We support the principle of joint registration but we do not feel that, at the moment, the exemptions in the schedule go wide enough. We would like to be reassured about cases involving a vulnerable woman on her own who may have been subjected to domestic violence, and a father who exercises his right to be registered on the birth certificate and uses that as a lever to get to her and her family. That is the situation we are concerned about, and we are aiming to ensure that, without the full recourse through the courts—I am sure that the hon. Member for Forest of Dean would appreciate that going through the courts is often a difficult and traumatic business, particularly for a young mother on her own—
Mr. Harper: The hon. Gentleman has not read section 4(1)(a) of the 1989 Act clearly enough. It is the father who has to apply to the court to get parental responsibility for the child, not the mother. It is the father who has to kick off this process, and the mother will then be able to put relevant information before the court to inform the court’s decision. But it is not the mother who has to go to the court and start the process off.
Paul Rowen: I appreciate that, but my concern is about young mums who have recently given birth being put through that process. It could be used as a lever, as a stick with which to get at those mothers, who might have been subjected to domestic violence in the past. While the hon. Gentleman or I—in a very stable mental condition, hopefully—would not have a problem with defending ourselves through the courts, it would be more difficult for someone who has been subject to domestic violence. We are seeking safeguards to ensure that the application of this joint registration will not be used as a lever to get at the mother. We would like to be reassured that this clause and schedule have been thought through. Certainly, a number of charities—Gingerbread, the NSPCC and Family Action—have concerns about how they are worded.
Meg Munn (Sheffield, Heeley) (Lab/Co-op): I do not want to discuss the issues in as much detail as we did in the evidence session, but it is important that we are clear that we are talking about two separate things. I have a great deal of sympathy with the comments of the hon. Member for Forest of Dean, but not with those of the hon. Member for Rochdale. The Government need to be fundamentally clear whether they accept that in principle, wherever practicable, a child has the right to know, through its being recorded on their birth certificate, who their birth parents are.
We are very clear in adoption legislation that at the age of 18 a child may go back and find out who their birth parents are. What is different in this situation? The practicalities of doing this are important. I agree that knowing where a person is may pose a problem, but should that be a reason not to seek to register the name of the father on a birth certificate?
I have campaigned for many years and spoken a great deal on the issues of domestic violence, but it is enormously important to separate birth registration from the mechanisms by which we protect mothers and children from violent fathers.
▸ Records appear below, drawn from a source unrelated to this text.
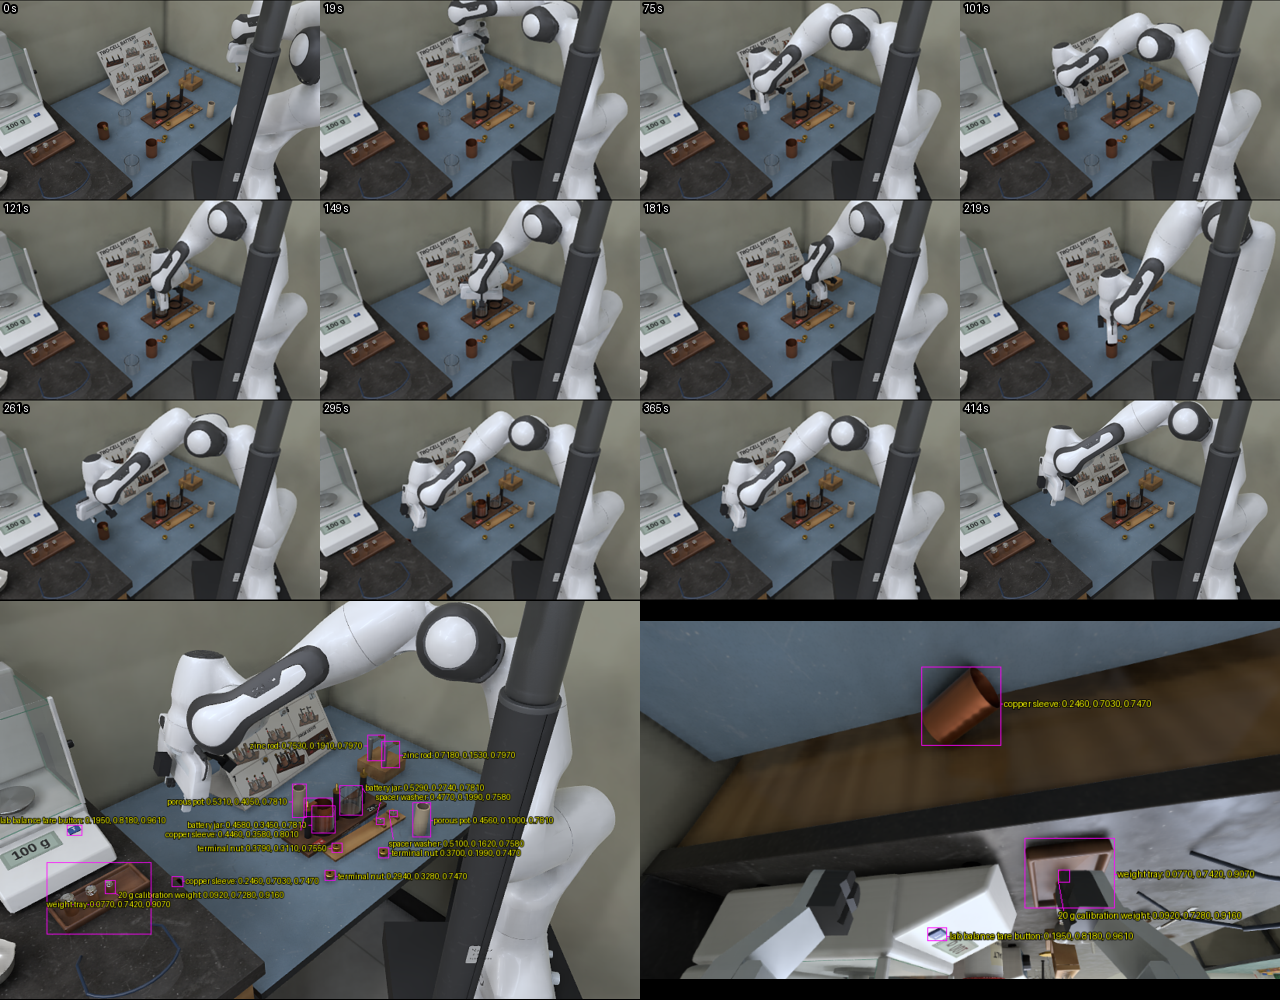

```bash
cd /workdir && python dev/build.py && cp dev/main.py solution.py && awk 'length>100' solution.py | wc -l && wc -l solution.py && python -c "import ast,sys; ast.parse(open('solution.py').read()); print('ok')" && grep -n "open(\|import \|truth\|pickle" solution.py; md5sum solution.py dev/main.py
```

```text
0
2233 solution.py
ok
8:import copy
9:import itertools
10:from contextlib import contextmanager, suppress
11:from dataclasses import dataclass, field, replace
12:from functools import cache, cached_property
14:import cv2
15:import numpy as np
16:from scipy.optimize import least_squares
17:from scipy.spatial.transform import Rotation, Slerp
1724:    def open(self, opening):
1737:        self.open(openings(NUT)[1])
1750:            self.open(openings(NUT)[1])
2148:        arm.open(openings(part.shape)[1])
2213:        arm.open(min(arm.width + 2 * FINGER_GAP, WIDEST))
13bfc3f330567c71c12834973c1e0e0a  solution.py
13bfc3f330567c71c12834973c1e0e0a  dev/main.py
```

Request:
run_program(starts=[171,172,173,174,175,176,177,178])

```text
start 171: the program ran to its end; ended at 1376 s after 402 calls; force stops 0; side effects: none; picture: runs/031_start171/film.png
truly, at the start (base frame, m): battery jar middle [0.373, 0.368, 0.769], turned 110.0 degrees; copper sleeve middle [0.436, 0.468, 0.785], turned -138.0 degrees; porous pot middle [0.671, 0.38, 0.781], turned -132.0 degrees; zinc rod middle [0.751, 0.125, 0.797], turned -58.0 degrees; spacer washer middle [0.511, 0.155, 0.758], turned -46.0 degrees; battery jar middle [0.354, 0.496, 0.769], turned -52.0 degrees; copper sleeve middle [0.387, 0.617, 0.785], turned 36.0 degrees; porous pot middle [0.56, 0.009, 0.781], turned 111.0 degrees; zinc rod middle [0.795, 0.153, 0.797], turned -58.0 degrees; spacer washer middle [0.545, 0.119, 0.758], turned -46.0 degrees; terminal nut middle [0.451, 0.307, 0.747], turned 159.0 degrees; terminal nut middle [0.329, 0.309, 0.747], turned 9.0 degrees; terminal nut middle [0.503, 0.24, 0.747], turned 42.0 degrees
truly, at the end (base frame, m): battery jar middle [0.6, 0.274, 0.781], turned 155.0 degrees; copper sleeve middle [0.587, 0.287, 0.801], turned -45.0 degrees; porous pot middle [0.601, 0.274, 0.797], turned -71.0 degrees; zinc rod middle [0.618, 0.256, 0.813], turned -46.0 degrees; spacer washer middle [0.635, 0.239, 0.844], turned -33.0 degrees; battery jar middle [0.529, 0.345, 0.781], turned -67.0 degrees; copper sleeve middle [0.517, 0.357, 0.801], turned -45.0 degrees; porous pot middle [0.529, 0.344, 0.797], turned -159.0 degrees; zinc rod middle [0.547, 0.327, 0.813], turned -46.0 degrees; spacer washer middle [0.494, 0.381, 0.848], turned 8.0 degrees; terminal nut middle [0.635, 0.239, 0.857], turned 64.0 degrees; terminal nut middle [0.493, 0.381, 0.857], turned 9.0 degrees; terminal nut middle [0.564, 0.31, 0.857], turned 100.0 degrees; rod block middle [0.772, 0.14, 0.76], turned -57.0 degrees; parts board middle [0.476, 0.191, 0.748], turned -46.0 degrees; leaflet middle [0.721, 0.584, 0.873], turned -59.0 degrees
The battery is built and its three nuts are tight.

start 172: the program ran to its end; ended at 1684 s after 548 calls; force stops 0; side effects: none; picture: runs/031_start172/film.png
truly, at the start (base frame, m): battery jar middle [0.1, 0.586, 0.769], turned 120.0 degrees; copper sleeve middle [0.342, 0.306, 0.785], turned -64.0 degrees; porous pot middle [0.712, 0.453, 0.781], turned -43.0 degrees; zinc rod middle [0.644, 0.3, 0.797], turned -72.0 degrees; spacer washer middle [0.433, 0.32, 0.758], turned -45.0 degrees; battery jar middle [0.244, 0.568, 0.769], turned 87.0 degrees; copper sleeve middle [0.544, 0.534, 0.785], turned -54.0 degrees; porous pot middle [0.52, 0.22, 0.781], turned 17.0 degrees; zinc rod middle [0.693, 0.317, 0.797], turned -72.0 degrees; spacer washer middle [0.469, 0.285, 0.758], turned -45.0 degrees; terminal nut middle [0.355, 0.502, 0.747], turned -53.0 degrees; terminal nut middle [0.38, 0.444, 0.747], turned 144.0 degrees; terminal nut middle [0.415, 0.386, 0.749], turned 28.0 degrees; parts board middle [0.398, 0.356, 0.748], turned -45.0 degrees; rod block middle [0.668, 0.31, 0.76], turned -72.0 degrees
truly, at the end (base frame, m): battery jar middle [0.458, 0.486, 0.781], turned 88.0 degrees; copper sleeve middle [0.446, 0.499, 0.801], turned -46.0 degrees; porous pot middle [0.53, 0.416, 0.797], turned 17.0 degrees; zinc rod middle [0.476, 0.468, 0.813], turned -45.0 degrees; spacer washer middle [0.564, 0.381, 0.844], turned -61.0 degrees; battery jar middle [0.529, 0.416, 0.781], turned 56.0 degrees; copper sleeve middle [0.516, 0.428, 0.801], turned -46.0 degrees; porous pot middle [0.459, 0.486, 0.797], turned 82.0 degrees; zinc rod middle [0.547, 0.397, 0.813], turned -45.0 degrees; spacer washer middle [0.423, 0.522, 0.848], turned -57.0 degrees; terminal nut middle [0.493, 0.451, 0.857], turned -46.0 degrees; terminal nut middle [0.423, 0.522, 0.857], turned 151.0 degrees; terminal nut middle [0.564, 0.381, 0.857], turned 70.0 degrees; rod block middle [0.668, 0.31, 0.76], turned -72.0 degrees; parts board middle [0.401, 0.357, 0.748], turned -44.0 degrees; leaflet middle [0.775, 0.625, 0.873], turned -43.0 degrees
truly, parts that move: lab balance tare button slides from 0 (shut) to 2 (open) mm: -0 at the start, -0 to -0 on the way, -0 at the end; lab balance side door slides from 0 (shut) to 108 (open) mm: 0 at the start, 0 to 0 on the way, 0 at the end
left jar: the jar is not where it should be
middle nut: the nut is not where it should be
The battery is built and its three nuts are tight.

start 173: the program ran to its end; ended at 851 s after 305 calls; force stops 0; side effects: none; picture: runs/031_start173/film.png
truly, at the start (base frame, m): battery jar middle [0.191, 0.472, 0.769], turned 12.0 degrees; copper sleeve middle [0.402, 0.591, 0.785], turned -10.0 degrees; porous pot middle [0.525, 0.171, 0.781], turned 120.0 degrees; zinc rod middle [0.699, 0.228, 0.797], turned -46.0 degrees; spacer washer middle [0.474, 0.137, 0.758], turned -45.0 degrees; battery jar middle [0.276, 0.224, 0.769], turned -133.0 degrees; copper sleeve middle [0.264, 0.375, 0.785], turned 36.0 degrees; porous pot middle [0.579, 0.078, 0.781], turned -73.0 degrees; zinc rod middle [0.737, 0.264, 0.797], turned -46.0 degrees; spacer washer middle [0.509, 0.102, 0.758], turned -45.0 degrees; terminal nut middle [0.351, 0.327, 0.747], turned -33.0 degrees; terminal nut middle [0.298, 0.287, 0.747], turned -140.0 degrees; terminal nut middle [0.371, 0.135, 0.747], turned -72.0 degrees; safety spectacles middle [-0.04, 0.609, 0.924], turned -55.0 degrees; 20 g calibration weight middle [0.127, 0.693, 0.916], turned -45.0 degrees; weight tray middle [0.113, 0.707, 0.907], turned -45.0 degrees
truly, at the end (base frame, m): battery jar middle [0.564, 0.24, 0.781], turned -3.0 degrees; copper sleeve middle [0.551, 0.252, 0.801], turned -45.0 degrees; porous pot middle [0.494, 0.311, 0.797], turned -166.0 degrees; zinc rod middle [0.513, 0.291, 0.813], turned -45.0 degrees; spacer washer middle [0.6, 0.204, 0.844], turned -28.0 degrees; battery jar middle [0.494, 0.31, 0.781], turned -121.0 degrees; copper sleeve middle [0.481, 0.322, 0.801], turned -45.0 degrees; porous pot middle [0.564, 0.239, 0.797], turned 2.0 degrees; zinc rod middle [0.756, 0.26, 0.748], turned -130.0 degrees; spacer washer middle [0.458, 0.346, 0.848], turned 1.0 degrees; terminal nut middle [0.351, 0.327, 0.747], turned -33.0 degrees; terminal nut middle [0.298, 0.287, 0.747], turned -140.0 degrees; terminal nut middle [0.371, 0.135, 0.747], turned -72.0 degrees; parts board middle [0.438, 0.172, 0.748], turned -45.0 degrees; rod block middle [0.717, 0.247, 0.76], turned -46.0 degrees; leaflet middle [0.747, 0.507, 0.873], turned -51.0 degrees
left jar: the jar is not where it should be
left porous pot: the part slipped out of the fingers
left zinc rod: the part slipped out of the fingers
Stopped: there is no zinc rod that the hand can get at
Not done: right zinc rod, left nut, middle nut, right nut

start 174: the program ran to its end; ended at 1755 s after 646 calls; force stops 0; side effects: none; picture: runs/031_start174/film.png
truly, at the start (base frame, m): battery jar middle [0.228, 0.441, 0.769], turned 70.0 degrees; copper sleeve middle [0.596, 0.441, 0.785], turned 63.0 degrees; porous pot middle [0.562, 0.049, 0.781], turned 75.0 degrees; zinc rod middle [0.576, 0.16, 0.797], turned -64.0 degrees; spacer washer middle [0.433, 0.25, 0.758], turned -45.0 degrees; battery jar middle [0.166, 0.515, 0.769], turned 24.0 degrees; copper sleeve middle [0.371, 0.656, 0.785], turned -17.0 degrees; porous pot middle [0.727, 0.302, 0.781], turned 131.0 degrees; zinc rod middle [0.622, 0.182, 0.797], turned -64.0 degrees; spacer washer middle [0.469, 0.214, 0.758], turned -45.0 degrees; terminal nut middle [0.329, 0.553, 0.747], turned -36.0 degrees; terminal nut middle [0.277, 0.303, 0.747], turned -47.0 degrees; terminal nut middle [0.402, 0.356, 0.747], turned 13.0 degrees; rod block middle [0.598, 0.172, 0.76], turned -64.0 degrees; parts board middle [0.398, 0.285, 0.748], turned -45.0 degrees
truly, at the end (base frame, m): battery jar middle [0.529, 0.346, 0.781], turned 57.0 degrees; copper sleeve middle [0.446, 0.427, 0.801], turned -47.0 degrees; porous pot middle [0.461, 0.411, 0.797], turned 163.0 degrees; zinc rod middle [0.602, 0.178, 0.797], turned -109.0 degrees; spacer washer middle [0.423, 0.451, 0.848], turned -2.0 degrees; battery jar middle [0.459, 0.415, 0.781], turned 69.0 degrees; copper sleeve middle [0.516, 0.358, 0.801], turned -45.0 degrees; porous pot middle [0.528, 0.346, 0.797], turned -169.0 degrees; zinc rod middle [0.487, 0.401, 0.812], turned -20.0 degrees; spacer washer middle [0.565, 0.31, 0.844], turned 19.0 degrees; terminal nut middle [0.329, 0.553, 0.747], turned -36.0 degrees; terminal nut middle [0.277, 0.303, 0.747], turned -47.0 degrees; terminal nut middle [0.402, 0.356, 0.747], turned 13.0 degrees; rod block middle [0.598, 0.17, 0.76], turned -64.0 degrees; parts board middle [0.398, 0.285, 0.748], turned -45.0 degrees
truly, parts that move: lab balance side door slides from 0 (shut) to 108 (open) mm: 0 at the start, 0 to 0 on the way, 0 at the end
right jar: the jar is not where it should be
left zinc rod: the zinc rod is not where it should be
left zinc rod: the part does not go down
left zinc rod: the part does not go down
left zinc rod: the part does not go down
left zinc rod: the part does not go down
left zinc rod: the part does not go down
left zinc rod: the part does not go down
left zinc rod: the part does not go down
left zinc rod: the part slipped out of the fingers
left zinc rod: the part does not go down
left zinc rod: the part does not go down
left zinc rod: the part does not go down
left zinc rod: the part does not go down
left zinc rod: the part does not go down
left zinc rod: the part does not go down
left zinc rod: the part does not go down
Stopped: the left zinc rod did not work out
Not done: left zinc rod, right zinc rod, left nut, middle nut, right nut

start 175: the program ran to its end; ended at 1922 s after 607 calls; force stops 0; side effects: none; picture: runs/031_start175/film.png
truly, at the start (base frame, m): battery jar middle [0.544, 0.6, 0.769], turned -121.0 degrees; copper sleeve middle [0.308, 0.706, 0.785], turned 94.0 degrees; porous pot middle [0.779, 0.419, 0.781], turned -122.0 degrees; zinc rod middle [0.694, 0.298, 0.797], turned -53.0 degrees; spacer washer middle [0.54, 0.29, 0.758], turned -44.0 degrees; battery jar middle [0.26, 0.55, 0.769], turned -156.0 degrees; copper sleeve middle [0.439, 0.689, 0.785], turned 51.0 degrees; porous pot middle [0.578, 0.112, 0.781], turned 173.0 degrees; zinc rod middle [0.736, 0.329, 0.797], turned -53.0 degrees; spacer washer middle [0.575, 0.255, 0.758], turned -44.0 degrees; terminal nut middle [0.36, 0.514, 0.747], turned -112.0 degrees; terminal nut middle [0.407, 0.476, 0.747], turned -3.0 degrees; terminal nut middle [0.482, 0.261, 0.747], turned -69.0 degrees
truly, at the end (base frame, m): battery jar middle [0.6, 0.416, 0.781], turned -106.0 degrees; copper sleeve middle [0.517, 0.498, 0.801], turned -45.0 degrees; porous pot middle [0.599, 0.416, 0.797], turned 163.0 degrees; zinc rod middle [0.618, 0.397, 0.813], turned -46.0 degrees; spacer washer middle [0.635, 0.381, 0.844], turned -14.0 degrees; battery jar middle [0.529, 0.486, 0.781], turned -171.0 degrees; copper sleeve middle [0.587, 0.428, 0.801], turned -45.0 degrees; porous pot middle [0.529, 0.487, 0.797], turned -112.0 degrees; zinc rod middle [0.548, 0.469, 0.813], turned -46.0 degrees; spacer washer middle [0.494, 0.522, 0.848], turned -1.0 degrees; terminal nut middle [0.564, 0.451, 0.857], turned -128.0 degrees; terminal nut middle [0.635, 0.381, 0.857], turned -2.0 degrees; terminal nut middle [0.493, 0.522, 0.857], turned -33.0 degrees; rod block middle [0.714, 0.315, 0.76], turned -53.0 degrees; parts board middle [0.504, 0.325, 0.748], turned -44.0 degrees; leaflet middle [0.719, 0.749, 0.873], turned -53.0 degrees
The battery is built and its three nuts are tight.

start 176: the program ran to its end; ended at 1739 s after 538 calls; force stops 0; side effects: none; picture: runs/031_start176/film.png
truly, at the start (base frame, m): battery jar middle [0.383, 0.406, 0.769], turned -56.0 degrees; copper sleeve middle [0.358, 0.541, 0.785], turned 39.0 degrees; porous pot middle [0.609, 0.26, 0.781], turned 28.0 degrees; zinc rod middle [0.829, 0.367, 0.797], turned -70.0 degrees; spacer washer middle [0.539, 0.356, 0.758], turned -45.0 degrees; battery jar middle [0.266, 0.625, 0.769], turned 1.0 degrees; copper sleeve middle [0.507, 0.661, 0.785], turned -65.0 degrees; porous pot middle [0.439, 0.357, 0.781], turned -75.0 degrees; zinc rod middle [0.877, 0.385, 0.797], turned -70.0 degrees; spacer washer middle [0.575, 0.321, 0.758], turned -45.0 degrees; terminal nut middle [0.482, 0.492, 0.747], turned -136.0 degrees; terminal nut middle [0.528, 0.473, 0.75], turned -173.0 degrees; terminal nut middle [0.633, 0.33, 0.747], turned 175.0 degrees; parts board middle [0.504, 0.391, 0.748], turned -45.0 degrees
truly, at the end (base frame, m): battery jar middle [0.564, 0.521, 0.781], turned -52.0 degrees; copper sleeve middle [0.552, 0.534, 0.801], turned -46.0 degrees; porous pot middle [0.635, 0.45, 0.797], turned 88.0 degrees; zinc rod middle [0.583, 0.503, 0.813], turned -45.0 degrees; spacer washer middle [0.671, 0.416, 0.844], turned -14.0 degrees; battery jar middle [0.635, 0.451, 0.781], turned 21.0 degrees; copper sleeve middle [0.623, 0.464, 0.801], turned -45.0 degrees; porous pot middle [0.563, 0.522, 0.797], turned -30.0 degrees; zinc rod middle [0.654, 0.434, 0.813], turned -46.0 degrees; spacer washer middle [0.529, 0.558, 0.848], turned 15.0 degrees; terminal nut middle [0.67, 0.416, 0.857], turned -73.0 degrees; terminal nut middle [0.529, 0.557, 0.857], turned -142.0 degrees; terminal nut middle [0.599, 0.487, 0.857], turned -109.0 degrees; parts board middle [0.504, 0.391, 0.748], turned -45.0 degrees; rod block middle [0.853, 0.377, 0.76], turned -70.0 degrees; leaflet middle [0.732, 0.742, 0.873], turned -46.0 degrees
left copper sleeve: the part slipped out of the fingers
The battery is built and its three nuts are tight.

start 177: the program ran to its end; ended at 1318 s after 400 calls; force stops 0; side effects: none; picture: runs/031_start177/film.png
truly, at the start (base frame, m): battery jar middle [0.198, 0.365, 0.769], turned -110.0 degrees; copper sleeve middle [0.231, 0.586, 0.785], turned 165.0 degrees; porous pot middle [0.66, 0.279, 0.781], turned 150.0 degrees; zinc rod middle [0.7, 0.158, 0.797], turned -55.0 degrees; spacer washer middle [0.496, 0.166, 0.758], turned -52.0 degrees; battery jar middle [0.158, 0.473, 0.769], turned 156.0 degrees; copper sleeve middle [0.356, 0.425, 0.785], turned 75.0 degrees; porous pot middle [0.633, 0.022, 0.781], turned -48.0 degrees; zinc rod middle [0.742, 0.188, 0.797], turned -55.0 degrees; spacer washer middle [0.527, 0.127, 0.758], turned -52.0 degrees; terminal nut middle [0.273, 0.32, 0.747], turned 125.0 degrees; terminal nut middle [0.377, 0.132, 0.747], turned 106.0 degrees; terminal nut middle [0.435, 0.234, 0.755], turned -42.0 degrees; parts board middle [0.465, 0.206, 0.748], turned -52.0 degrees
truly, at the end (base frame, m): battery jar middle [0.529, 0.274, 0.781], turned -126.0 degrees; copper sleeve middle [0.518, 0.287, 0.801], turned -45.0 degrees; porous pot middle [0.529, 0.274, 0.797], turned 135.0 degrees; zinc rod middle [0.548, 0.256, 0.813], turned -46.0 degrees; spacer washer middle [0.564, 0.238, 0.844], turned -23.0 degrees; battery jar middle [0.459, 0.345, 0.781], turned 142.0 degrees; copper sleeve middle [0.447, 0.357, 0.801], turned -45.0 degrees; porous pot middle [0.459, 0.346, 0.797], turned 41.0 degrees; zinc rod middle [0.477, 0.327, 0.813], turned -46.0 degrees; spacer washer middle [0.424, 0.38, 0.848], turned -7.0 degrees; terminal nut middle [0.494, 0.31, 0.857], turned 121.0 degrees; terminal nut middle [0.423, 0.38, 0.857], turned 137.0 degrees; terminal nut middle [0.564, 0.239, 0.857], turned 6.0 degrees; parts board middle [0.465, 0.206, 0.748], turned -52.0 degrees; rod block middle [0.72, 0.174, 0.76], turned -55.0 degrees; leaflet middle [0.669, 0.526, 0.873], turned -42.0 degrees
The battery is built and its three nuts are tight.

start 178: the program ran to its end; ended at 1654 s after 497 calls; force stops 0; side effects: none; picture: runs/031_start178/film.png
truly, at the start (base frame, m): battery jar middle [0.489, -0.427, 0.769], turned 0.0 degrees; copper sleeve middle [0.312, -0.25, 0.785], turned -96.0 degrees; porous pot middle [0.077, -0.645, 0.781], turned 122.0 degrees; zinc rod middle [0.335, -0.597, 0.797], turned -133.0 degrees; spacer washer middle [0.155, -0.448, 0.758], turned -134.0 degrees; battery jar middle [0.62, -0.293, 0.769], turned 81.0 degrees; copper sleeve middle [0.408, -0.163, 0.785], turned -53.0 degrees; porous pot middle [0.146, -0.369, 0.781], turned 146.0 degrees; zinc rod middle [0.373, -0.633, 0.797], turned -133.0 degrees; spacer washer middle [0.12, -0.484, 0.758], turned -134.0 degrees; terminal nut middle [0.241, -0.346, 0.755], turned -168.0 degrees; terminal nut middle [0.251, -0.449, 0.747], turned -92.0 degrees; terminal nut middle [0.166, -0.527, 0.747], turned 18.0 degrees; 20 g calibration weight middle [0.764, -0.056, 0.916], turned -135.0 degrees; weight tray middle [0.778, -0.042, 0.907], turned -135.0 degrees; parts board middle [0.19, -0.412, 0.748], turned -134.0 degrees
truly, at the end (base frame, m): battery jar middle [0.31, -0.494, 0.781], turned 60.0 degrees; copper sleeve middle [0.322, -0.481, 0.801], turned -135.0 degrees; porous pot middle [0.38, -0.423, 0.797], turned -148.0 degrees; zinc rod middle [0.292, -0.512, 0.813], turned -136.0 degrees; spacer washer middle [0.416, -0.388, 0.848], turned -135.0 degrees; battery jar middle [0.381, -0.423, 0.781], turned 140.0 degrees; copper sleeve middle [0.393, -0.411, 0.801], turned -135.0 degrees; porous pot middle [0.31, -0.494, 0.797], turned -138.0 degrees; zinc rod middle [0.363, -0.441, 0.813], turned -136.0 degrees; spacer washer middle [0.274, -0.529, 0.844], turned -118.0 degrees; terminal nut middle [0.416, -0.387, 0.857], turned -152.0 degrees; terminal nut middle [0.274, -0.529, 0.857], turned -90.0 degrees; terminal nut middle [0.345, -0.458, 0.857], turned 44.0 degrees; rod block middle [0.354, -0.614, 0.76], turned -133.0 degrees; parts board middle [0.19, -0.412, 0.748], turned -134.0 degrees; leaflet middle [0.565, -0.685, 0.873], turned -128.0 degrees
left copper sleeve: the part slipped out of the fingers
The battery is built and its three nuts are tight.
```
We have processes through the court which allow people to take out injunctions. Over the last few years we have dramatically improved the processes to protect families and children. This should not prevent registration of a father’s name on a birth certificate.
Unlike the hon. Member for Rochdale, I am concerned that the exemptions are too widely drawn. Our view needs to be that, wherever possible, the father’s name should be on the birth certificate; where there is a need to protect a family, because there may be a threat of violence, that should be pursued through other legislation, not this legislation.